Nesses documentos, as empresas apresentariam dados como quantidade de publicações e contas inautênticas removidas, além de informações sobre o alcance que conteúdos verificados como desinformação tiveram antes de serem removidos.
A nova entidade teria 11 membros com mandatos de dois anos cada e possibilidade de reeleição. A Autoridade de Transparência da Comunicação Digital contaria com representantes de diversos setores, distribuídos da seguinte forma:
A autoridade ainda teria a prerrogativa de acionar o Ministério Público e a Justiça Eleitoral quando reunisse indícios de violação do Código Penal ou do Código Eleitoral. Além disso, o grupo poderia abrir processo administrativo e aplicar as sanções previstas para quem violasse a lei.
Segundo a versão preliminar do relatório da PL das fake news, as plataformas que descumprirem a lei estarão sujeitas a sanções que vão de advertência à suspensão temporária das atividades no Brasil. O texto prevê ainda multa de até R$ 10 milhões, sanção que seria definida conforme a gravidade da violação e a capacidade econômica da empresa.
O documento também estabelece o crime contra honra pela internet, que poderia levar a pena de três a seis anos de prisão. Além disso, há a inclusão de possibilidade de pena de um a cinco anos de prisão para quem financiar grupos para promover crimes contra a honra e discursos de ódio nas redes sociais e em aplicativos de mensagens.

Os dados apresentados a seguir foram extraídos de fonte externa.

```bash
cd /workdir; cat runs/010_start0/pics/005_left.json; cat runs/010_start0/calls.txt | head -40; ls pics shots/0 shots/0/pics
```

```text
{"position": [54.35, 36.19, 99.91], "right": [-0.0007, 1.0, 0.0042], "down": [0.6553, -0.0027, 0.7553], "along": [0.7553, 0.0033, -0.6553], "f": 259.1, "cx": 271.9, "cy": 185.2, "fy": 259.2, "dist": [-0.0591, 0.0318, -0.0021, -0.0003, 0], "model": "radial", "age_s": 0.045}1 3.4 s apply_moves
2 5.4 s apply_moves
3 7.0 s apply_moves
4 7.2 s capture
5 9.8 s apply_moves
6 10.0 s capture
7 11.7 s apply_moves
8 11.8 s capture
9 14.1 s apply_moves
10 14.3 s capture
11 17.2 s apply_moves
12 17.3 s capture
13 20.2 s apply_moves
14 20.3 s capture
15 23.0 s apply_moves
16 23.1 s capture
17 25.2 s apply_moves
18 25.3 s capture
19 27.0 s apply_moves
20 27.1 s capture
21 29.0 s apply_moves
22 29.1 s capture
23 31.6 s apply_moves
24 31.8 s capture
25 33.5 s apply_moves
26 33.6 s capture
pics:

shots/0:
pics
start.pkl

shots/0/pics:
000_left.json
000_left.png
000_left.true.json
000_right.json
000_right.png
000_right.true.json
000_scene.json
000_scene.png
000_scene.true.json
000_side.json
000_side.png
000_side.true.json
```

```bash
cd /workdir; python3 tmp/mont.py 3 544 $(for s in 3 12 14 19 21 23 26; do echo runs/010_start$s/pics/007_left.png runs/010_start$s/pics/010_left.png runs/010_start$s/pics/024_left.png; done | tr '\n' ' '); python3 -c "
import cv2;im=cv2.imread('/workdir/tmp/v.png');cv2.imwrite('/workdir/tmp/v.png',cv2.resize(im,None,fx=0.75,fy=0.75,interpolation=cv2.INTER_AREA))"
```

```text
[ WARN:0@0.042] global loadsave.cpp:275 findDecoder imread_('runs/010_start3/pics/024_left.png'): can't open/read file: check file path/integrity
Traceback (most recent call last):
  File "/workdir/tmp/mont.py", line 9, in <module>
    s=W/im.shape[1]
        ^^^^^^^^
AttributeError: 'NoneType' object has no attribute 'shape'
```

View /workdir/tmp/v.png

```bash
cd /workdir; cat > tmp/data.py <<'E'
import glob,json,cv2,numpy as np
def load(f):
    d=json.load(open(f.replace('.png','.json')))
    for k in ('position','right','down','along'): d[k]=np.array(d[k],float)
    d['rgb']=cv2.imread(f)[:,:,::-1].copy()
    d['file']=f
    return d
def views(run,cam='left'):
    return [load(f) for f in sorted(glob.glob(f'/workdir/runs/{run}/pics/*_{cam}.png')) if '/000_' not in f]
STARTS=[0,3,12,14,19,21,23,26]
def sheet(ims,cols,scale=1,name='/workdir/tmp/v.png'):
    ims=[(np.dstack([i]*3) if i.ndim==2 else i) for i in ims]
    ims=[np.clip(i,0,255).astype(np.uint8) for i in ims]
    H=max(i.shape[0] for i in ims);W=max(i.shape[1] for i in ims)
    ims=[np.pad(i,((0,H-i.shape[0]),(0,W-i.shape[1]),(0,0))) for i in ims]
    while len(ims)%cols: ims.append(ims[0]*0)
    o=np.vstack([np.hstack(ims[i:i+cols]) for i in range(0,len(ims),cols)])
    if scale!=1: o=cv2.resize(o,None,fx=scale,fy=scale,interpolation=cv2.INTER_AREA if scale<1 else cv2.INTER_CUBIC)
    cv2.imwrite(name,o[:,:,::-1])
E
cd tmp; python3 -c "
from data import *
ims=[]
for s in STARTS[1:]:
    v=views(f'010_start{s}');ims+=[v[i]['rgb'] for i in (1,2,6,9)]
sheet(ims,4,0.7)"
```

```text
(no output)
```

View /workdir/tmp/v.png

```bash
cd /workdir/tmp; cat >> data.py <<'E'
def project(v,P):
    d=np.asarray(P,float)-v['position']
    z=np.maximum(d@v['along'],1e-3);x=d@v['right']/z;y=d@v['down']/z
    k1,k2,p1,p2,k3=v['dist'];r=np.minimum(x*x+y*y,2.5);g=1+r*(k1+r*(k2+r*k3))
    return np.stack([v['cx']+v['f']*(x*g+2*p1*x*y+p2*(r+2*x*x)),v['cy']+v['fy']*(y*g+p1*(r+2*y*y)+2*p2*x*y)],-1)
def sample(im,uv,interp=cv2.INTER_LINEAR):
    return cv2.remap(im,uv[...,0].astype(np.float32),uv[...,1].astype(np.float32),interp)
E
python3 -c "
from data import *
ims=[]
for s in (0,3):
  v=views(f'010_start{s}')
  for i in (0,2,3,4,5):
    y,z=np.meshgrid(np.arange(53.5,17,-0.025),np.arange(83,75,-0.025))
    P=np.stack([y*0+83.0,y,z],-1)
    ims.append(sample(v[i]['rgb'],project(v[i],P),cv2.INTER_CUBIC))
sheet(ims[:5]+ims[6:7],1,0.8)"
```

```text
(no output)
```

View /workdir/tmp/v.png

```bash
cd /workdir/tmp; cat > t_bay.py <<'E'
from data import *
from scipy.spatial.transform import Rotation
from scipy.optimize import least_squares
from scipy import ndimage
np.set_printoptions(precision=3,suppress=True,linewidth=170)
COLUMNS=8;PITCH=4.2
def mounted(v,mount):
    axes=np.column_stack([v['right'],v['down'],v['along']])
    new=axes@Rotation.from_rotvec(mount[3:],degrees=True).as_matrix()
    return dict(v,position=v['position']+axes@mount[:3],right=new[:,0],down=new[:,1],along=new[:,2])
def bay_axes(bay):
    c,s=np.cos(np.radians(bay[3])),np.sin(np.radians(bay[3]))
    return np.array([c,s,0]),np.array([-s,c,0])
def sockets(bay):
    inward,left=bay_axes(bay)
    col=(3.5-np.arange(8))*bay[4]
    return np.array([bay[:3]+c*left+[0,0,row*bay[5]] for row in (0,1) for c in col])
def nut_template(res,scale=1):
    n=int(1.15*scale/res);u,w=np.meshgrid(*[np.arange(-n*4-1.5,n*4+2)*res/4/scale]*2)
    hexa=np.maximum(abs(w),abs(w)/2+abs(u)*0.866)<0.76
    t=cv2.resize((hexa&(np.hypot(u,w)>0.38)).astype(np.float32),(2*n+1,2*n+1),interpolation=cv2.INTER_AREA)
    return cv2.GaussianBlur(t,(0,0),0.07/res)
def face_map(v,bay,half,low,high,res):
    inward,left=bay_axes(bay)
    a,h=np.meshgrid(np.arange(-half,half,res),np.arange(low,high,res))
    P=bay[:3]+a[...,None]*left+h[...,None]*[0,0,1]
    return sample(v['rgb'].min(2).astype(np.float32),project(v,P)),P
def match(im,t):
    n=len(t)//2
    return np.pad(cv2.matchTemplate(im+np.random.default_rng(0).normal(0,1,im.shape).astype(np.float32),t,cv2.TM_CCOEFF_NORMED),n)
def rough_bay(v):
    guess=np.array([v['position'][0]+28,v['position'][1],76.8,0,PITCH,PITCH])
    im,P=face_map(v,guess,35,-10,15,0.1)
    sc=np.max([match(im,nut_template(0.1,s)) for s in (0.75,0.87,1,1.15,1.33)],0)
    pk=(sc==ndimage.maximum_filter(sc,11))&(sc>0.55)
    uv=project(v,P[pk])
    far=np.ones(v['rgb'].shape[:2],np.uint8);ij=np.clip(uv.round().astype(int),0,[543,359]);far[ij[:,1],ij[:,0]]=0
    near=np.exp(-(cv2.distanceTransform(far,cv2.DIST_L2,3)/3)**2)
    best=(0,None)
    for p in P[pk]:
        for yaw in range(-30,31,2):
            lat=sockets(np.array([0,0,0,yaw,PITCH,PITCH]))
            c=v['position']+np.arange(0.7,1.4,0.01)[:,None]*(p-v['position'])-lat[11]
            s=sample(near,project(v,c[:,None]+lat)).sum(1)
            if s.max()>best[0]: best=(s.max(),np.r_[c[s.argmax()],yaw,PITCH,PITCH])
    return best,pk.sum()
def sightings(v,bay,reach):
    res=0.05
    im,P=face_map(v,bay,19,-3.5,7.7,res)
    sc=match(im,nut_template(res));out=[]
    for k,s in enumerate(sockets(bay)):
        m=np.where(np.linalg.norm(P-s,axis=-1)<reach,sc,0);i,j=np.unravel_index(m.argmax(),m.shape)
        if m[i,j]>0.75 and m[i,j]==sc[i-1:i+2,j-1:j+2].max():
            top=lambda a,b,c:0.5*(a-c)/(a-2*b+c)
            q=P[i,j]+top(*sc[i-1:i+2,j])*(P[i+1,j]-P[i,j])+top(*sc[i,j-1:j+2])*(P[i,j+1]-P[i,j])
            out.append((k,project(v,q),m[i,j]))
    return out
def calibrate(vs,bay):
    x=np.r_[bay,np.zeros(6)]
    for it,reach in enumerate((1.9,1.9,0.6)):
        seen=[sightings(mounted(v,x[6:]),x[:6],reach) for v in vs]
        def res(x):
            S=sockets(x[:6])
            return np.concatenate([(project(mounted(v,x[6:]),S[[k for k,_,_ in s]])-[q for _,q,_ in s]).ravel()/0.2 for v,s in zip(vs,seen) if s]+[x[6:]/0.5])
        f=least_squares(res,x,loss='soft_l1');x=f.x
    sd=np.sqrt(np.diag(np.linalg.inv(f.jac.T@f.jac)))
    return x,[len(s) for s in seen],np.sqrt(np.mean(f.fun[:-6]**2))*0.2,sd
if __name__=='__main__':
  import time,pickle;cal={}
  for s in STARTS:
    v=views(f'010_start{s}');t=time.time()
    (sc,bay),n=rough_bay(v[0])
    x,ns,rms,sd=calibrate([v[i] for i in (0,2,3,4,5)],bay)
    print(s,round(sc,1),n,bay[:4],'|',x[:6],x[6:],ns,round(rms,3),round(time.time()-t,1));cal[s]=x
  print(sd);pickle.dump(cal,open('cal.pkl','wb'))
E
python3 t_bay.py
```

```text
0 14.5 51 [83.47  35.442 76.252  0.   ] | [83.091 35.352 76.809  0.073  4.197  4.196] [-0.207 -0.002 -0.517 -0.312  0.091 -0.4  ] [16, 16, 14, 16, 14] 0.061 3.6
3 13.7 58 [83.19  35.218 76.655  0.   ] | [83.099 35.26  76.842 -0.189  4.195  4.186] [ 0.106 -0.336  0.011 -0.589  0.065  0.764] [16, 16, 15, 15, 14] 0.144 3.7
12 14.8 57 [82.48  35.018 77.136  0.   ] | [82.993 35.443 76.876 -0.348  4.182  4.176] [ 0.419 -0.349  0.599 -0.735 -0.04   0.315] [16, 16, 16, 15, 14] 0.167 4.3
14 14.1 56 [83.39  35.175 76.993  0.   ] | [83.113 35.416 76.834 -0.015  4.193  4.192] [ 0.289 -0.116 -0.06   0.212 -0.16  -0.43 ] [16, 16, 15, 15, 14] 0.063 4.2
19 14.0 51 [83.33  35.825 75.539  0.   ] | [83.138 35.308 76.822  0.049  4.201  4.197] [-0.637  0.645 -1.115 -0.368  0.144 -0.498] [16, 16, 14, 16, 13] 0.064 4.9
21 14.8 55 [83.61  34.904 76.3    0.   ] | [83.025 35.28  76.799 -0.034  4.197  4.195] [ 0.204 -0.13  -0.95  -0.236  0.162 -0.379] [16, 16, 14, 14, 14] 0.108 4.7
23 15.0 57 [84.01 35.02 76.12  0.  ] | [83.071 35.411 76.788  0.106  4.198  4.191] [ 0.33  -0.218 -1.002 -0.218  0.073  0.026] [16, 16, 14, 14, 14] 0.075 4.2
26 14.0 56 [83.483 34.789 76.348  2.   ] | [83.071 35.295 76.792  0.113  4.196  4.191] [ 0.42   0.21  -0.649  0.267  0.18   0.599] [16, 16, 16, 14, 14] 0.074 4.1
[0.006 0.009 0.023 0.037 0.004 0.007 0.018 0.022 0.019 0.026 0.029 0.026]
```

Na sessão virtual de terça-feira (2), em que ficou definido o adiamento da votação da proposta, o senador Angelo Coronel garantiu que não são verdadeiras as afirmações de que os parlamentares pretendem criar uma espécie de censura nas redes sociais. “O que queremos é acabar com ações covardes de gente que se esconde atrás de perfis falsos para espalhar ofensas” (a fala está disponível neste link, a partir de 18min30).
O relator do projeto de lei também citou uma preocupação em defender a imagem de agentes públicos. “Quero fazer um relatório que atenda a todos os segmentos da sociedade, mas o principal: proteger a nossa honra”, continuou, em discurso aos seus pares. “Porque honra atacada, jamais será reparada”.
Antes dele, o autor da proposta, senador Alessandro Vieira (Cidadania-SE), procurou deixar claro que ela não é partidária. “Este não é um projeto de lei contra o presidente Bolsonaro e seu grupo ou contra os adversários do presidente. Este é um projeto de lei contra a mentira. Este é um projeto de lei contra o uso criminoso de ferramentas que estão disponíveis na internet”, continuou.
Além de defender que o PL das fake news não apresenta risco à liberdade de expressão, Vieira afirmou que a proposta se concentra no uso de robôs para disseminar mentiras e ataques. “No projeto de lei, a gente deixa bem claro que esse tipo de uso automatizado de contas passa a ser necessariamente identificado. Ou seja, pode ter robô, mas vai ter que estar bem claro, identificado pro usuário que ele está falando com um robô e que alguém está pagando por isso”, explicou.
As mudanças apresentadas pelo relator foram criticadas pela deputada Tabata Amaral (PDT-SP) e pelo deputado Felipe Rigoni (PSB-ES), que classificaram o relatório como um retrocesso. “Ele não incorpora sugestões da nossa consulta pública e incluiu pontos na direção oposta do que defendemos”, afirmou a parlamentar no Twitter — Rigoni publicou uma mensagem semelhante em seu perfil.
O presidente da Câmara, Rodrigo Maia (DEM-RJ), afirmou que trabalha com o presidente do Senado, Davi Alcolumbre (DEM-AP) para chegar a um consenso sobre o texto. “A sociedade não quer mais fake news, mas quer liberdade para divulgar suas informações verdadeiras. A gente tem que saber separar os limites”, afirmou na quinta-feira (4).
No início da semana, uma pesquisa do Ibope encomendada pela Avaaz apontou que 90% dos brasileiros defendem a criação de uma lei que obrigue redes sociais a protegerem a sociedade de notícias falsas. No levantamento, 50% dos entrevistados se declararam muito preocupados com desinformação, enquanto 26% afirmaram estar um pouco preocupados e 22% disseram não estar preocupados.